Gono also announced government would soon issue 90-day and 365-day Treasury bills to promote short-term collateralised lending. This should promote interbank trading that was previously minimal. It is hoped though the introduction of these Treasury bills will result in more reasonable interest rates being charged by the banks. Some of the interest rates, charges, fees and commissions being charged by some banks are just ridiculous and utter madness.
The monetary policy statement came as one more bank, Royal, surrendered its banking licence in the same manner as Genesis Investment Bank had done at the time when Inferfin Bank was placed under curatorship for gross irregularities.
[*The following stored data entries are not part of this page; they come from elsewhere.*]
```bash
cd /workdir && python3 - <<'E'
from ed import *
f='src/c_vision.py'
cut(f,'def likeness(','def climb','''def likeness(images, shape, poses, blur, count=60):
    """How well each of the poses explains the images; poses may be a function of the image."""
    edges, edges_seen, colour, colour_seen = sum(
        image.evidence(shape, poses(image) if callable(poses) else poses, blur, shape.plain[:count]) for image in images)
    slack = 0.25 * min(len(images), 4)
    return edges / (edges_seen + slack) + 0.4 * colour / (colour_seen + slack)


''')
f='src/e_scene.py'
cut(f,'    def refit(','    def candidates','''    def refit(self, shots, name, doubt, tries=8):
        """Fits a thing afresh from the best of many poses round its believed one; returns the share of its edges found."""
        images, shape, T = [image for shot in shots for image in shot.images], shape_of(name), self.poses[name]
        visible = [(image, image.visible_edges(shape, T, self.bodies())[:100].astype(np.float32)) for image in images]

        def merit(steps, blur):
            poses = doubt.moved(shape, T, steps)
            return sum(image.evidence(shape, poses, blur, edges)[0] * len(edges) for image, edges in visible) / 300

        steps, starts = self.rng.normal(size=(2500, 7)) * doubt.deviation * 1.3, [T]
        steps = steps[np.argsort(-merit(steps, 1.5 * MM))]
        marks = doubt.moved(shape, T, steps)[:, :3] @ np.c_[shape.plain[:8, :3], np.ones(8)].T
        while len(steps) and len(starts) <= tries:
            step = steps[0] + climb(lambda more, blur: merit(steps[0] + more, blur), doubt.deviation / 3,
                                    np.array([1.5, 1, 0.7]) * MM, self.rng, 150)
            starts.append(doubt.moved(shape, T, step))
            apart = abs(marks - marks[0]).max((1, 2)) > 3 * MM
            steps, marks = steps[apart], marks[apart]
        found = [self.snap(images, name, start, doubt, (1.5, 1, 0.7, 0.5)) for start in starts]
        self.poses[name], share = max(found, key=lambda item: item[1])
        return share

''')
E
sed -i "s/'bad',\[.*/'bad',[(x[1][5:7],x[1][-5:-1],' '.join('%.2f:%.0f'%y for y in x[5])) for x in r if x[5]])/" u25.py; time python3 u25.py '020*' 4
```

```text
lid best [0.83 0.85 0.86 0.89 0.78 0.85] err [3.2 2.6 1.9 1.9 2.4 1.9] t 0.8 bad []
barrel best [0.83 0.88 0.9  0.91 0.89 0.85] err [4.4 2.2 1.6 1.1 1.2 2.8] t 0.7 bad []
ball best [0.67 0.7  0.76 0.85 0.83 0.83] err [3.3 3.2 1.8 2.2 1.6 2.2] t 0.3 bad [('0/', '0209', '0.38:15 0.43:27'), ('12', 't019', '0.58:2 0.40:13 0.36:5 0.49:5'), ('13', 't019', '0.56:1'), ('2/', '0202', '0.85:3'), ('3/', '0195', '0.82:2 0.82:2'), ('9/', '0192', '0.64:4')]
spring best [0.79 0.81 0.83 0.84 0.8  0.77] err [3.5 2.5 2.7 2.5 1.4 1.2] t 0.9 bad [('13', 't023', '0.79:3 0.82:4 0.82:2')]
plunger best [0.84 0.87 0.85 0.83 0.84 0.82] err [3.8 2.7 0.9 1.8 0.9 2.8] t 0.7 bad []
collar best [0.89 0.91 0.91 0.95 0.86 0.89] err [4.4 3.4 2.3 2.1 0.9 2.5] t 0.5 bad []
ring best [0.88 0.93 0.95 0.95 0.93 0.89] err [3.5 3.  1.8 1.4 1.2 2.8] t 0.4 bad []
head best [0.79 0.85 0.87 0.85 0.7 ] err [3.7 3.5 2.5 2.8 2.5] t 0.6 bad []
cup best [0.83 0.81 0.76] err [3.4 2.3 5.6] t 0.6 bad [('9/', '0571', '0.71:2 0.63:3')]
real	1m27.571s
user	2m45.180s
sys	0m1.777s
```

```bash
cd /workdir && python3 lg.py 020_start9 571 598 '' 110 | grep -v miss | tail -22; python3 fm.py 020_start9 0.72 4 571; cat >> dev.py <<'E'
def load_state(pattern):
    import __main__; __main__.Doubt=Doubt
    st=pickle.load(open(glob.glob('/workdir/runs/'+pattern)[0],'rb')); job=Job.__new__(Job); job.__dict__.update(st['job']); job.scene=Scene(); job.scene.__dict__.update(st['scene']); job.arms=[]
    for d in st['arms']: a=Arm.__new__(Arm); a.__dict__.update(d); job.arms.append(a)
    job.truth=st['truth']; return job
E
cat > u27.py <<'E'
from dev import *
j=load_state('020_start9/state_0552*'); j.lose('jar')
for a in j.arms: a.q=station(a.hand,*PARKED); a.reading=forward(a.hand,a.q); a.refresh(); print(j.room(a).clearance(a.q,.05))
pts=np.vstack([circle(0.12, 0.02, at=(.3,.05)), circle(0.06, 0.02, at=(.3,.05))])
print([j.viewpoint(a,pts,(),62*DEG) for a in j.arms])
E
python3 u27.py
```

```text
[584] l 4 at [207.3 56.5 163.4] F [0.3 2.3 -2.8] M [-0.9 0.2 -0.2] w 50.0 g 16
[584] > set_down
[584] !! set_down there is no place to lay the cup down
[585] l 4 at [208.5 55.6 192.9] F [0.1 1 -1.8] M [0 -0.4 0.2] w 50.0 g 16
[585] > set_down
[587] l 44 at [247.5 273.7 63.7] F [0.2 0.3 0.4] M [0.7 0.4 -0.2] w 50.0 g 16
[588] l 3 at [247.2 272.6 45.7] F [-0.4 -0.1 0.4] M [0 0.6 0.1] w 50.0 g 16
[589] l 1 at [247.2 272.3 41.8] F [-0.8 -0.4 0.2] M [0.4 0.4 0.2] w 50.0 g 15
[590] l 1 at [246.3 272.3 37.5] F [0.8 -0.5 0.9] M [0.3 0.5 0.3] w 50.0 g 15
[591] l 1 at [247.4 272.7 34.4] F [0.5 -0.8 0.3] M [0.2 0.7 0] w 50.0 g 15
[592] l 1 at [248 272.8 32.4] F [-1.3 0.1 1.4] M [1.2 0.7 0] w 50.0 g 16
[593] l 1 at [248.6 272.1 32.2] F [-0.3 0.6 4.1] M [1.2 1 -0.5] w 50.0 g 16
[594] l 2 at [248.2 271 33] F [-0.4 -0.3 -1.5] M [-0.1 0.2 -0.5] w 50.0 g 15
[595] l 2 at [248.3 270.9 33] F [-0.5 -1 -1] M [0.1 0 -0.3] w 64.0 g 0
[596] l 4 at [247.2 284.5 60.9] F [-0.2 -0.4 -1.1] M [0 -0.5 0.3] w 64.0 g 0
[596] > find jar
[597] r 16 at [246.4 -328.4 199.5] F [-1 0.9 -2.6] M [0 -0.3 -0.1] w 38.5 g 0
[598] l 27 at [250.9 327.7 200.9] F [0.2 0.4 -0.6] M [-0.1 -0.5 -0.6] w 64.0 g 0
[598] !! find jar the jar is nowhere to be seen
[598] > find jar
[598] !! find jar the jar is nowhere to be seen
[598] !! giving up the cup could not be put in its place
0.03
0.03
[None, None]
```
It is, however, puzzling why the RBZ always seems to discover anomalies in banks only just before they collapse. This brings into question whether RBZ is doing a good job of supervising these banks. Why does it take a bank to collapse before RBZ tells the nation there were insider dealings, with the directors giving themselves huge unsecured loans and involved in other corruption?
RBZ should constantly be monitoring these banks. Why then does the central bank seem unaware of problems at banks until the last minute? Gono and his staff must tighten bank supervision before he leaves at the end of his second term if he wants to ensure a good legacy.
The fact that it is only indigenous banks that failed in 2003/4 and this time seems to give the impression local bankers cannot be trusted with people’s monies. This trend tends to make depositors move their monies to foreign-owned banks which they consider to be safer. That is a backward step as far as our attempts to indigenise the banking sector is concerned. Maybe with adequate supervision, local banks would run better and not continue collapsing.
Both Biti and Gono have previously promised to do something about the prevailing high interest rates on bank loans against low interest rates on deposits; but both the fiscal and monetary policies seem to have glossed over the issue once again.
Since the banks are acknowledging that some of them are profiteering from loan interest rates, why don’t we just say the difference between what a bank charges as interest on a loan and what it pays on deposits should not exceed, say, 10 percentage points as an example?
That should also make banks think twice before overcharging on loans. One aspect that seems not to have been tackled has to do with the Deposit Protection Fund. Depositors whose monies were locked up in Genesis were recently told that they would be paid a paltry US$150 as that was the maximum amount insured under the fund. Surely, those affected would not want to keep their monies in the bank again and would rather just keep their savings under the pillow?
Banks have always struggled to attract deposits from those who prefer to keep their monies at home, but with such levels of pay-outs in the event of a bank failure, it is hardly attractive to take your money to the bank.
It is to the benefit of government and the bankers to come up with a more acceptable Deposit Protection Fund that will make it attractive for people to take their money to the banks. Insurance companies are willing to work out a more acceptable arrangement and banks should pay for this from their astronomical profits as shown in the latest results of the financial period ending June 30 2012.